When the Denver Outlaws won their first championship in franchise history in 2014, midfielder Drew Snider was happy to have played a part in it. Despite his own sense of fulfillment, however, he couldn’t help but notice the extra joy that teammates Jeremy Noble, Dillon Roy, Cam Holding, and Zack Greer had. Those four not only helped the Outlaws win the MLL championship, they were all part of the Canadian National Team that beat the United States and won gold at the 2014 FIL World Championships, giving them two championships in a matter of five weeks.
Snider was cut from the U.S. team in 2014, but he was a member of the team that beat Canada for the gold medal in the 2018 FIL World Championship. With the Outlaws one of the four 2018 MLL playoff teams, he also now has an opportunity to win two championships in one summer.
“When we won the MLL championship, knowing a lot of those guys on the team also won a gold at the Worlds, it was something I looked up to them in that regard,” Snider said. “I wanted that. I wanted to obtain that. All goes well the next couple weeks, I’d be accomplishing that goal as well. I did try to make that one of my goals.”
Excluding the injured Steven DeNapoli and Jack Kelly, 22 of the 23 players on the championship United States team play in Major League Lacrosse. Of those 23 MLL players, 13 are in the playoffs: Snider with the Outlaws; Jesse Bernhardt and Matt Danowski with the Bayhawks; Jake Bernhardt, Joe Fletcher, Kyle Hartzell, Rob Pannell, Paul Rabil, and Kevin Unterstein with the Lizards; and Ned Crotty, John Galloway, Joel White, and Jordan Wolf with the Rattlers.
Major League Lacrosse was already 12 weeks into the season prior to the start of the FIL World Championships. The players flew from the U.S. to Israel and then played seven games in 10 days.

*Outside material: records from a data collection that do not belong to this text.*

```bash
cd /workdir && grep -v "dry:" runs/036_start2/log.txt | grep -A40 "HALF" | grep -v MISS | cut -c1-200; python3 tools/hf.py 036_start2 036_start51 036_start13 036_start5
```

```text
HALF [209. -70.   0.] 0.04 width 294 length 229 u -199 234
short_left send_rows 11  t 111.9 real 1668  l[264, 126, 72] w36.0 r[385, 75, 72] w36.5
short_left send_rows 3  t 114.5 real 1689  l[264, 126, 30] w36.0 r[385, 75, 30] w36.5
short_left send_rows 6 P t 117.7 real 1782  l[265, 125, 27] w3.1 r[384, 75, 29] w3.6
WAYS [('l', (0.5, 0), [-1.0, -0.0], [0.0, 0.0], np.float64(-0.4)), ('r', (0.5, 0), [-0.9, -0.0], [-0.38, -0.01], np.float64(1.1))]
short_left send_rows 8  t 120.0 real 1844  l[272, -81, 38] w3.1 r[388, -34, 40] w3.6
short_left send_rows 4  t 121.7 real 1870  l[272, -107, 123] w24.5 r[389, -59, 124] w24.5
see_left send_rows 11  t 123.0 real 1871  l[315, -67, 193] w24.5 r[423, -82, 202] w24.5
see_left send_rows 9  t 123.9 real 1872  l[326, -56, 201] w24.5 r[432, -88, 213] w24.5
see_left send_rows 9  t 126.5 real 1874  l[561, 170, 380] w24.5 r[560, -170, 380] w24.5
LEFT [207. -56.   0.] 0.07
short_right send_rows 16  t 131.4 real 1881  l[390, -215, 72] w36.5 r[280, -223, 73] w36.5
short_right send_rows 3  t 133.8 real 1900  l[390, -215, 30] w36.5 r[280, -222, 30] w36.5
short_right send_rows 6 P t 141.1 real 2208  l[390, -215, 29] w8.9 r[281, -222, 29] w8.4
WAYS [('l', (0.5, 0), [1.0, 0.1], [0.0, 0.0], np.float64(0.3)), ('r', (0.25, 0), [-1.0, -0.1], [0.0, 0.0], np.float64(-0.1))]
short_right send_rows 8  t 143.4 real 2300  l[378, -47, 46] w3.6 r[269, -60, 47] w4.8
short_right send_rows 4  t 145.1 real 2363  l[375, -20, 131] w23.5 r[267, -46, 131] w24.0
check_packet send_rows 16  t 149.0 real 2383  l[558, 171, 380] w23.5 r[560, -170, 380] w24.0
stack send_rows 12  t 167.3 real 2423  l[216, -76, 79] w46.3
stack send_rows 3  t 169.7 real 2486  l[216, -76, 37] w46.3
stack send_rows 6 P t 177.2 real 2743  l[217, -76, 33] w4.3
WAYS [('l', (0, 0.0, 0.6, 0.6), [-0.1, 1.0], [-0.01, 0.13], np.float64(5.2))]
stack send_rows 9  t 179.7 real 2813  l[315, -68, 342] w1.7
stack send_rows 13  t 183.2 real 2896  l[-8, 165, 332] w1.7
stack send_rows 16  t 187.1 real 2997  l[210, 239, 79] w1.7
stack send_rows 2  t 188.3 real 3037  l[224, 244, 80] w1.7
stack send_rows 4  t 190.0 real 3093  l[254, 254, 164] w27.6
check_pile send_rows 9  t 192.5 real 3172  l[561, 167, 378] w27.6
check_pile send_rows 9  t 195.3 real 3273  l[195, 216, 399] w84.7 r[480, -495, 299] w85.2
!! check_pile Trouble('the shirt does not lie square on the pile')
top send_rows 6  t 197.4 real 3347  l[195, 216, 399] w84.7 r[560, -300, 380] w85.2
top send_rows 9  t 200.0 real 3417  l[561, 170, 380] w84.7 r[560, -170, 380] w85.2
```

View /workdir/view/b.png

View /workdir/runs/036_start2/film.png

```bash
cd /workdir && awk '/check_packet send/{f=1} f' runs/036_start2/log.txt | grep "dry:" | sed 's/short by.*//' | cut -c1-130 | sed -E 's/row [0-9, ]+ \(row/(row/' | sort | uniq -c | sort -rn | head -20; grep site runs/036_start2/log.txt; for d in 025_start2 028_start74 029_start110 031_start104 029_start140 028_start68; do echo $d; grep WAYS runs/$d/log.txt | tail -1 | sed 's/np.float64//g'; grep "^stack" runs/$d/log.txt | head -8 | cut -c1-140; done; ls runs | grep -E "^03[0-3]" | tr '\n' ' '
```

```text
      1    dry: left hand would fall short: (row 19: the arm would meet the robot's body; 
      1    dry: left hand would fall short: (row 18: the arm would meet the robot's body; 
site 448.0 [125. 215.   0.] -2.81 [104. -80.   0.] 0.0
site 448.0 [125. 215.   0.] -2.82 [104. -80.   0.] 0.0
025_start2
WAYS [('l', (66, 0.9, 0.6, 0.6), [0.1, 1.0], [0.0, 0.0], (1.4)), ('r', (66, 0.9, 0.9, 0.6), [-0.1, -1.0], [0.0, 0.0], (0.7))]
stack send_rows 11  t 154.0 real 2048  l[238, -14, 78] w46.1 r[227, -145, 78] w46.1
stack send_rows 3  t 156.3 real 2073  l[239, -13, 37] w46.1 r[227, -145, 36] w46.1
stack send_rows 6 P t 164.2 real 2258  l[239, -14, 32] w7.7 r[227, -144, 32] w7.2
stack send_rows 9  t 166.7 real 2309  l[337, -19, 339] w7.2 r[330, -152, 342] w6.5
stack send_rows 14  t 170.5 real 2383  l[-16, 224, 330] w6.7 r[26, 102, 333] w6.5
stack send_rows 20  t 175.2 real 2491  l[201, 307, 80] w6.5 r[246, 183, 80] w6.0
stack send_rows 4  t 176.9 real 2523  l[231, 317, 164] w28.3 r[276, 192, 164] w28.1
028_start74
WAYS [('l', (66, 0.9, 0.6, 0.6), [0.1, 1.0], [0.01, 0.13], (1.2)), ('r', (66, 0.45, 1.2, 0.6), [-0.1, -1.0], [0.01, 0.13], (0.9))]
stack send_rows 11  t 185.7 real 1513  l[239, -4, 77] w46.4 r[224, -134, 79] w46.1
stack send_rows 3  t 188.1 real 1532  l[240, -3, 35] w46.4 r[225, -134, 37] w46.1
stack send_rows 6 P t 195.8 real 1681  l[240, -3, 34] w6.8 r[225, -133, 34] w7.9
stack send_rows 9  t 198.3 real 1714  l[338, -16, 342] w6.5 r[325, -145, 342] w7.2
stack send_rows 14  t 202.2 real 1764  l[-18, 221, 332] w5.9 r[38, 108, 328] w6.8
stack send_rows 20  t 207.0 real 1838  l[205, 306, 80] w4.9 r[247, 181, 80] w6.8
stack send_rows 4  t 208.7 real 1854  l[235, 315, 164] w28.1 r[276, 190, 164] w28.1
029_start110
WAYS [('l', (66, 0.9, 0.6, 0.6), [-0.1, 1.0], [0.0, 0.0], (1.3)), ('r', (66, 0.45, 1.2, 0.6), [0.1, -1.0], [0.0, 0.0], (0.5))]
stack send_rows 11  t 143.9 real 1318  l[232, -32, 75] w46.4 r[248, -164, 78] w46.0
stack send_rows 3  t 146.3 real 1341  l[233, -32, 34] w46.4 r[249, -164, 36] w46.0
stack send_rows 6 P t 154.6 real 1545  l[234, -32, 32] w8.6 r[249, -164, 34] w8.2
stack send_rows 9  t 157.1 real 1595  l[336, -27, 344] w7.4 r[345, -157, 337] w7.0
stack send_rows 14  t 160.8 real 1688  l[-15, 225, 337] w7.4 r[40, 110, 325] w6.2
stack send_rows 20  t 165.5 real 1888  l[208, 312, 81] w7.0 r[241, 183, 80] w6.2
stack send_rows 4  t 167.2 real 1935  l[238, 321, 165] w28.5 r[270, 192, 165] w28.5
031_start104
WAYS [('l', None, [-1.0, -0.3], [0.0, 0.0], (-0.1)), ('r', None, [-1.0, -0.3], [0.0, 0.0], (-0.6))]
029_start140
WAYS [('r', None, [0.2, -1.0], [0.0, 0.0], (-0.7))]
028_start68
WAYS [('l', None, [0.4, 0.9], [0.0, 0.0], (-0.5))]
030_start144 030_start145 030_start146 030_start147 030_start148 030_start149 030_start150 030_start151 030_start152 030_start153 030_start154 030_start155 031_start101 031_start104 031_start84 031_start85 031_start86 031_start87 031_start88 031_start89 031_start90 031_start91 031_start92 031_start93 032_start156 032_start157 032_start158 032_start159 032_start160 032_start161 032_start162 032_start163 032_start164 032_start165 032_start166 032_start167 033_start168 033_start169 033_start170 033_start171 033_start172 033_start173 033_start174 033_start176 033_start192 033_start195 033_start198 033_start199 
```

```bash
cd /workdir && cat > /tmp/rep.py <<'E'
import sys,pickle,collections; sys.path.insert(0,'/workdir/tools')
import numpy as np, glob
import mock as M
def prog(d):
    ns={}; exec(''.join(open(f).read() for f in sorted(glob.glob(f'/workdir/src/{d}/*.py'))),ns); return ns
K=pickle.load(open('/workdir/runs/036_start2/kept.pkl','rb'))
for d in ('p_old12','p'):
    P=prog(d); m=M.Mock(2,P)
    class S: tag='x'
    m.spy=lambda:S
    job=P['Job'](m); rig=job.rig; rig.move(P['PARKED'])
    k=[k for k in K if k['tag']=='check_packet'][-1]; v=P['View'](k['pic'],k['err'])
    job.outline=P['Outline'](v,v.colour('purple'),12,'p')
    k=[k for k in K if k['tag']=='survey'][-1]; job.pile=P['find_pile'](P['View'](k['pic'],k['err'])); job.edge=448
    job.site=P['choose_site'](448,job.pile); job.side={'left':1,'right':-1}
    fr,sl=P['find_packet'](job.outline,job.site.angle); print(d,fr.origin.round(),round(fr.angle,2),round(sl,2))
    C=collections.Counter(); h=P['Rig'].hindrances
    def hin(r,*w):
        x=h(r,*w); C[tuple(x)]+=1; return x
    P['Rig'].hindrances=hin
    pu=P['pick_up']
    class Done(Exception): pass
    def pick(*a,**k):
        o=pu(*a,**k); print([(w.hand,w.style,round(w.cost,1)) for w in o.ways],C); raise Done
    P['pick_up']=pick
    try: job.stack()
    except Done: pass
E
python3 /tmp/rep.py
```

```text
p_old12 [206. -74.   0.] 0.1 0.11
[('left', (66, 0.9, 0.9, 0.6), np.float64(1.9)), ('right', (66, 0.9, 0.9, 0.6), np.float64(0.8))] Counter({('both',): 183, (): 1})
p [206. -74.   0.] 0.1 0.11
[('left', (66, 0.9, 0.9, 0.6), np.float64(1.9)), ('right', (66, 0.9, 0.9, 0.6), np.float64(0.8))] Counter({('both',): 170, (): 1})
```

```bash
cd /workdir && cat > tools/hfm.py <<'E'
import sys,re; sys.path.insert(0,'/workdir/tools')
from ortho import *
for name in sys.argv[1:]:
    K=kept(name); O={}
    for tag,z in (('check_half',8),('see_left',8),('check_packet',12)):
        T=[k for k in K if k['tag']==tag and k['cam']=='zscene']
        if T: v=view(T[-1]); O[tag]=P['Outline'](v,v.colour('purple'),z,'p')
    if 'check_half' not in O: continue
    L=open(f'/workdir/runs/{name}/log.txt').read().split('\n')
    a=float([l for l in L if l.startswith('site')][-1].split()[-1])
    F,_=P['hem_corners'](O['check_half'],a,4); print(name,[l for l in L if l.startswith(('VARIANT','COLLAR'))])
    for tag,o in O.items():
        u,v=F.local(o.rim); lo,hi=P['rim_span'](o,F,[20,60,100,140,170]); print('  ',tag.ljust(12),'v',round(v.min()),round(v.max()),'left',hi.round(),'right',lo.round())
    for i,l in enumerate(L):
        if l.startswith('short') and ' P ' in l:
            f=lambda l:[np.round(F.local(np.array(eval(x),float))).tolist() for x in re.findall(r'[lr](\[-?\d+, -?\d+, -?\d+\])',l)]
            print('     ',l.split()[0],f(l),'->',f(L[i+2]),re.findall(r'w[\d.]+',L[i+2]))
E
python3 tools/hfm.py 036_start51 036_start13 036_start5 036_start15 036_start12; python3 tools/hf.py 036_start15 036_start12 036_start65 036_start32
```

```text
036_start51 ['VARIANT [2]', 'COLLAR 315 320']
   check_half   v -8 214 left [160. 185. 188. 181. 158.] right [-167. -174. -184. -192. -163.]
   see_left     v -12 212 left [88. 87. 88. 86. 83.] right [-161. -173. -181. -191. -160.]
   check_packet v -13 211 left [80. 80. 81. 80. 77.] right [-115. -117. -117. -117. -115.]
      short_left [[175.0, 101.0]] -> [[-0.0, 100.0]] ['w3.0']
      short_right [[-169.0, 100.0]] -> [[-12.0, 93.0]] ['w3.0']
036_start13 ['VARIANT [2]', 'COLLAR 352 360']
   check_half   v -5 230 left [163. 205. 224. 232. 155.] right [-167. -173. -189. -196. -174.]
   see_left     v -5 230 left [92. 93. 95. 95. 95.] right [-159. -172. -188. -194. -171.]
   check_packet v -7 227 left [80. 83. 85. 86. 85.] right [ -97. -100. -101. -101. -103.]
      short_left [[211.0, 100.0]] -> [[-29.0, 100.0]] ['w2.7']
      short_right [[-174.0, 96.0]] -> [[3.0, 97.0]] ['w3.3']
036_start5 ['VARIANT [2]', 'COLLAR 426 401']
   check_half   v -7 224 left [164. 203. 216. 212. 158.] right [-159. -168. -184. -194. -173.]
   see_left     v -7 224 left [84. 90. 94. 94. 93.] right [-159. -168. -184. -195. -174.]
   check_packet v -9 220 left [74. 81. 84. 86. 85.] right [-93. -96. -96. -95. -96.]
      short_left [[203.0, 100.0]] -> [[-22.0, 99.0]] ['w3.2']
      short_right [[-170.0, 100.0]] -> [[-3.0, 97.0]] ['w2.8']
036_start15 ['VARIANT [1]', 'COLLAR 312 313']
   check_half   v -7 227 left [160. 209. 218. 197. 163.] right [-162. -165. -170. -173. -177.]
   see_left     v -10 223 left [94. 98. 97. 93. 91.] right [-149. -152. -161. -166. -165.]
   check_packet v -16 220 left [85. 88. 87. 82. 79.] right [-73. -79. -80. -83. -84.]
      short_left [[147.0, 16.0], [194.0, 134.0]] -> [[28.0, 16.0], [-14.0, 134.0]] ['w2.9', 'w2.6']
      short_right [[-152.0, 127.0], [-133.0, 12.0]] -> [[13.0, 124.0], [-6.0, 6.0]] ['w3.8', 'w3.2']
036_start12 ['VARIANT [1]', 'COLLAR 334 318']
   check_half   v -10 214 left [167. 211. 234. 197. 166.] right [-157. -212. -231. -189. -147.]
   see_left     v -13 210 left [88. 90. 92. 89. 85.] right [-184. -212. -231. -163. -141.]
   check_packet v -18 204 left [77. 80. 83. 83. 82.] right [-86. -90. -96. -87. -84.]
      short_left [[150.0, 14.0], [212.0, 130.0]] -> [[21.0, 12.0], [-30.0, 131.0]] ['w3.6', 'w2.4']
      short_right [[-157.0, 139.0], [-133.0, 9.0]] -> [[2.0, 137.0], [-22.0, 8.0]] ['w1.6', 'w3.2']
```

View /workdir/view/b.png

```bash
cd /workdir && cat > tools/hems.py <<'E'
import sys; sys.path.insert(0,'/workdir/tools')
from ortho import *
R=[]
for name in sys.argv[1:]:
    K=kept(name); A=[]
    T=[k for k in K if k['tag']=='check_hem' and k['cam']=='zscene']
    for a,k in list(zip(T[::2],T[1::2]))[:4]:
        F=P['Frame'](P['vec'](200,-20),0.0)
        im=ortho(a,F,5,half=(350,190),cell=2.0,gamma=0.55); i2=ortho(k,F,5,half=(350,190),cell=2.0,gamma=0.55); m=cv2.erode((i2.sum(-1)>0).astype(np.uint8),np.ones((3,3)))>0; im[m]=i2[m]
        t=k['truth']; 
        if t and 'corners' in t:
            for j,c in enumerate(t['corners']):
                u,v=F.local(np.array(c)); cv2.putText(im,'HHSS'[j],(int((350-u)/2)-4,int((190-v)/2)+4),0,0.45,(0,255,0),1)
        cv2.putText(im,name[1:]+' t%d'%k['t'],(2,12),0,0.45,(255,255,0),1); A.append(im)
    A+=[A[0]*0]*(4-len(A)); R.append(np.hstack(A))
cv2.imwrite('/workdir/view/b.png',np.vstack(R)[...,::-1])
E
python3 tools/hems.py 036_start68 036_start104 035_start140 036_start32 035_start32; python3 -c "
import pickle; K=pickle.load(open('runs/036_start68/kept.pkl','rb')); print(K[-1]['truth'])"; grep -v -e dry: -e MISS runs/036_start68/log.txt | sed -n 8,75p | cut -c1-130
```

While the players were focused on the task at hand, Crotty admitted he still thought about his Rattlers teammates.
“A bunch of us didn’t leave until Monday [July 22]. We caught the end of the Rattlers-Denver game,” he said. “After we won the [gold medal] Saturday [July 21], our team chat was blowing up. A bunch of guys were congratulating us. A bunch of guys stayed up and watched it, and then it was the other way around on Sunday. The guys who were still in Israel were blowing up the group chat as well, saying, ‘Congratulations.’”
While players were happy to get back to their MLL teams and teammates, returning to life in Major League Lacrosse after the World Championships, however, was not an easy task.
“I wish I could tell you [it was] on to the next thing, right back at it, but it’s different,” Crotty said. “You go to Israel for two weeks and after all that, you come together, win in dramatic fashion the way we won, win a gold medal, it’s an unbelievable experience, and it’s emotionally exhausting. No doubt. You come back, and it’s different. You work so hard to get out of the MLL mindset, the way the game is played while you're over with FIL, and then you come back and have to get back in that mentality.
“You go from being with a group of guys every single day, sleeping together, training together, working out, practicing, playing, all of that to now going back to the weekend thing,” he added. “Once you touch down in Dallas, you’re going to practice. The other guys on the team are very supportive, but no one wants excuses of, ‘Well, you know, he’s tired from the World Games.”
The players on the United States national team accomplished their goal. As competitors, however, their work wasn’t done, even with gold medals around their necks.
Major League Lacrosse players always have the Steinfeld Trophy as their goal, and the players returning from the World Championships used their teammates to help them refocus and provide extra motivation.
“There definitely was a little bit of that honeymoon phase afterward, but we’re not in Israel anymore,” Jesse Bernhardt said. “I won the MLL championship as a rookie, and for the past four seasons, I’ve missed the playoffs. I haven’t had a great taste in my mouth the past four years. There’s still that want and need to be successful with the Bayhawks.